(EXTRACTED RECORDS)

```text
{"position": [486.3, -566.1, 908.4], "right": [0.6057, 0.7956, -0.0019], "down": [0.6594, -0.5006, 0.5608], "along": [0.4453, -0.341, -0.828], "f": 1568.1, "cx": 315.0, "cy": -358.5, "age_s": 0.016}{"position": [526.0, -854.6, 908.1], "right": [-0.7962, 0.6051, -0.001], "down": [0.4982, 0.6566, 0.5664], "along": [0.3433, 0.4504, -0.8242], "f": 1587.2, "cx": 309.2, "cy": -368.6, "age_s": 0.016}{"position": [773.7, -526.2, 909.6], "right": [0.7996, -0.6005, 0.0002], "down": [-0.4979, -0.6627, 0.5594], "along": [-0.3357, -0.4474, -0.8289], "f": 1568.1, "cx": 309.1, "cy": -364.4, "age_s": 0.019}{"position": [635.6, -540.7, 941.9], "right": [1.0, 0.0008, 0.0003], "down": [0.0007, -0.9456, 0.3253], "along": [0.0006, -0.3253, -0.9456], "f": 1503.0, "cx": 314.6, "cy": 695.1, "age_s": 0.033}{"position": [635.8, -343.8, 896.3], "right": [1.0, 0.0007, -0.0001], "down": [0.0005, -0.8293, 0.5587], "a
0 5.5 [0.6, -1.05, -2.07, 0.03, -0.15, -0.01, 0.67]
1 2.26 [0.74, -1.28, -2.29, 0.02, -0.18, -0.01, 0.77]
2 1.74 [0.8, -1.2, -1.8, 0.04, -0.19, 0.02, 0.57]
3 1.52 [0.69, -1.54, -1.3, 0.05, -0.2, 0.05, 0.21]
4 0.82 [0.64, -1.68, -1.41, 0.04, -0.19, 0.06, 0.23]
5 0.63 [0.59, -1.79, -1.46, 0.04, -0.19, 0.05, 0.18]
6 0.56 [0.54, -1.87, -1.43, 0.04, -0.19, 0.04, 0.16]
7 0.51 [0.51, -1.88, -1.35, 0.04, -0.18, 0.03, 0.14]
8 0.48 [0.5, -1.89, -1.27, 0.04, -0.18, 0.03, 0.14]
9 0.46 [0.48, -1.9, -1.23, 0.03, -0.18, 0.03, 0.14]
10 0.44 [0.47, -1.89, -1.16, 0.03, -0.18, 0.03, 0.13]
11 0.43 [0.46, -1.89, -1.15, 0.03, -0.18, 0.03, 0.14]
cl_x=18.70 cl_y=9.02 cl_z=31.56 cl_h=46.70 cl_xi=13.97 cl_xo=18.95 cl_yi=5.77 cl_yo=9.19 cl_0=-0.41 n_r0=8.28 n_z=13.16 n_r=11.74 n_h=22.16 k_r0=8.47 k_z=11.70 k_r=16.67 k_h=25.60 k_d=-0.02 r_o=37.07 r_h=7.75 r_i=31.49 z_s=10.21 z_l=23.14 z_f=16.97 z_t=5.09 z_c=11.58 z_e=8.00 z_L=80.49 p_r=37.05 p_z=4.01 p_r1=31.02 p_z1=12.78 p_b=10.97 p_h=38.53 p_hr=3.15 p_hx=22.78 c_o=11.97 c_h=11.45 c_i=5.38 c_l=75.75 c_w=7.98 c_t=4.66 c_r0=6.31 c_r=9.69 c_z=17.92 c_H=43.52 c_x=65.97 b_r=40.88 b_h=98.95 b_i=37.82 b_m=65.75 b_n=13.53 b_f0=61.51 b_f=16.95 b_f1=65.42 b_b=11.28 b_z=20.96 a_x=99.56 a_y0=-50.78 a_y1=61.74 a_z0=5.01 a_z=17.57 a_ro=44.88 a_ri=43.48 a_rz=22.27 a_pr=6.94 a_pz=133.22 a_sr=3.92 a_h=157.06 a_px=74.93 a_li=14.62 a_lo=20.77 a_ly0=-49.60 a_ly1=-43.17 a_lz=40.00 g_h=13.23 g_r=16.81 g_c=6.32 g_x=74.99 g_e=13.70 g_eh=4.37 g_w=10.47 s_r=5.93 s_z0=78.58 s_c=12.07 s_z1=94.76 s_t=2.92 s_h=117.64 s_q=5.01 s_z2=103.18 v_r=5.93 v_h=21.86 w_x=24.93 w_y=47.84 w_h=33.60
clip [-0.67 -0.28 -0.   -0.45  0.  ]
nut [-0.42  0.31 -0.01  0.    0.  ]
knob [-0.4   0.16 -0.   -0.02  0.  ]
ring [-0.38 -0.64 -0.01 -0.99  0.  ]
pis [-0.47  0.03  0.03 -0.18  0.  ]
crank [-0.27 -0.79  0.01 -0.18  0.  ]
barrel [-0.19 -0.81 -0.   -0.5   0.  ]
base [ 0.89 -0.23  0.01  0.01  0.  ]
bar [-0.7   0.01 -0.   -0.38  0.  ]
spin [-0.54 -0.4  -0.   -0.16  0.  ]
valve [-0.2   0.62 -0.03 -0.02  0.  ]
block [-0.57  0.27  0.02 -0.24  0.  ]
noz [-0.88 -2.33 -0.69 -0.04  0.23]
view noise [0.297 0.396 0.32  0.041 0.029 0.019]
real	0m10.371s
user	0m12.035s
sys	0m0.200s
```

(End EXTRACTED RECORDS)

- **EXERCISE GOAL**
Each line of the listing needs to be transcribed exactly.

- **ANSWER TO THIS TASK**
```text
{"position": [486.3, -566.1, 908.4], "right": [0.6057, 0.7956, -0.0019], "down": [0.6594, -0.5006, 0.5608], "along": [0.4453, -0.341, -0.828], "f": 1568.1, "cx": 315.0, "cy": -358.5, "age_s": 0.016}{"position": [526.0, -854.6, 908.1], "right": [-0.7962, 0.6051, -0.001], "down": [0.4982, 0.6566, 0.5664], "along": [0.3433, 0.4504, -0.8242], "f": 1587.2, "cx": 309.2, "cy": -368.6, "age_s": 0.016}{"position": [773.7, -526.2, 909.6], "right": [0.7996, -0.6005, 0.0002], "down": [-0.4979, -0.6627, 0.5594], "along": [-0.3357, -0.4474, -0.8289], "f": 1568.1, "cx": 309.1, "cy": -364.4, "age_s": 0.019}{"position": [635.6, -540.7, 941.9], "right": [1.0, 0.0008, 0.0003], "down": [0.0007, -0.9456, 0.3253], "along": [0.0006, -0.3253, -0.9456], "f": 1503.0, "cx": 314.6, "cy": 695.1, "age_s": 0.033}{"position": [635.8, -343.8, 896.3], "right": [1.0, 0.0007, -0.0001], "down": [0.0005, -0.8293, 0.5587], "a
0 5.5 [0.6, -1.05, -2.07, 0.03, -0.15, -0.01, 0.67]
1 2.26 [0.74, -1.28, -2.29, 0.02, -0.18, -0.01, 0.77]
2 1.74 [0.8, -1.2, -1.8, 0.04, -0.19, 0.02, 0.57]
3 1.52 [0.69, -1.54, -1.3, 0.05, -0.2, 0.05, 0.21]
4 0.82 [0.64, -1.68, -1.41, 0.04, -0.19, 0.06, 0.23]
5 0.63 [0.59, -1.79, -1.46, 0.04, -0.19, 0.05, 0.18]
6 0.56 [0.54, -1.87, -1.43, 0.04, -0.19, 0.04, 0.16]
7 0.51 [0.51, -1.88, -1.35, 0.04, -0.18, 0.03, 0.14]
8 0.48 [0.5, -1.89, -1.27, 0.04, -0.18, 0.03, 0.14]
9 0.46 [0.48, -1.9, -1.23, 0.03, -0.18, 0.03, 0.14]
10 0.44 [0.47, -1.89, -1.16, 0.03, -0.18, 0.03, 0.13]
11 0.43 [0.46, -1.89, -1.15, 0.03, -0.18, 0.03, 0.14]
cl_x=18.70 cl_y=9.02 cl_z=31.56 cl_h=46.70 cl_xi=13.97 cl_xo=18.95 cl_yi=5.77 cl_yo=9.19 cl_0=-0.41 n_r0=8.28 n_z=13.16 n_r=11.74 n_h=22.16 k_r0=8.47 k_z=11.70 k_r=16.67 k_h=25.60 k_d=-0.02 r_o=37.07 r_h=7.75 r_i=31.49 z_s=10.21 z_l=23.14 z_f=16.97 z_t=5.09 z_c=11.58 z_e=8.00 z_L=80.49 p_r=37.05 p_z=4.01 p_r1=31.02 p_z1=12.78 p_b=10.97 p_h=38.53 p_hr=3.15 p_hx=22.78 c_o=11.97 c_h=11.45 c_i=5.38 c_l=75.75 c_w=7.98 c_t=4.66 c_r0=6.31 c_r=9.69 c_z=17.92 c_H=43.52 c_x=65.97 b_r=40.88 b_h=98.95 b_i=37.82 b_m=65.75 b_n=13.53 b_f0=61.51 b_f=16.95 b_f1=65.42 b_b=11.28 b_z=20.96 a_x=99.56 a_y0=-50.78 a_y1=61.74 a_z0=5.01 a_z=17.57 a_ro=44.88 a_ri=43.48 a_rz=22.27 a_pr=6.94 a_pz=133.22 a_sr=3.92 a_h=157.06 a_px=74.93 a_li=14.62 a_lo=20.77 a_ly0=-49.60 a_ly1=-43.17 a_lz=40.00 g_h=13.23 g_r=16.81 g_c=6.32 g_x=74.99 g_e=13.70 g_eh=4.37 g_w=10.47 s_r=5.93 s_z0=78.58 s_c=12.07 s_z1=94.76 s_t=2.92 s_h=117.64 s_q=5.01 s_z2=103.18 v_r=5.93 v_h=21.86 w_x=24.93 w_y=47.84 w_h=33.60
clip [-0.67 -0.28 -0.   -0.45  0.  ]
nut [-0.42  0.31 -0.01  0.    0.  ]
knob [-0.4   0.16 -0.   -0.02  0.  ]
ring [-0.38 -0.64 -0.01 -0.99  0.  ]
pis [-0.47  0.03  0.03 -0.18  0.  ]
crank [-0.27 -0.79  0.01 -0.18  0.  ]
barrel [-0.19 -0.81 -0.   -0.5   0.  ]
base [ 0.89 -0.23  0.01  0.01  0.  ]
bar [-0.7   0.01 -0.   -0.38  0.  ]
spin [-0.54 -0.4  -0.   -0.16  0.  ]
valve [-0.2   0.62 -0.03 -0.02  0.  ]
block [-0.57  0.27  0.02 -0.24  0.  ]
noz [-0.88 -2.33 -0.69 -0.04  0.23]
view noise [0.297 0.396 0.32  0.041 0.029 0.019]
real	0m10.371s
user	0m12.035s
sys	0m0.200s
```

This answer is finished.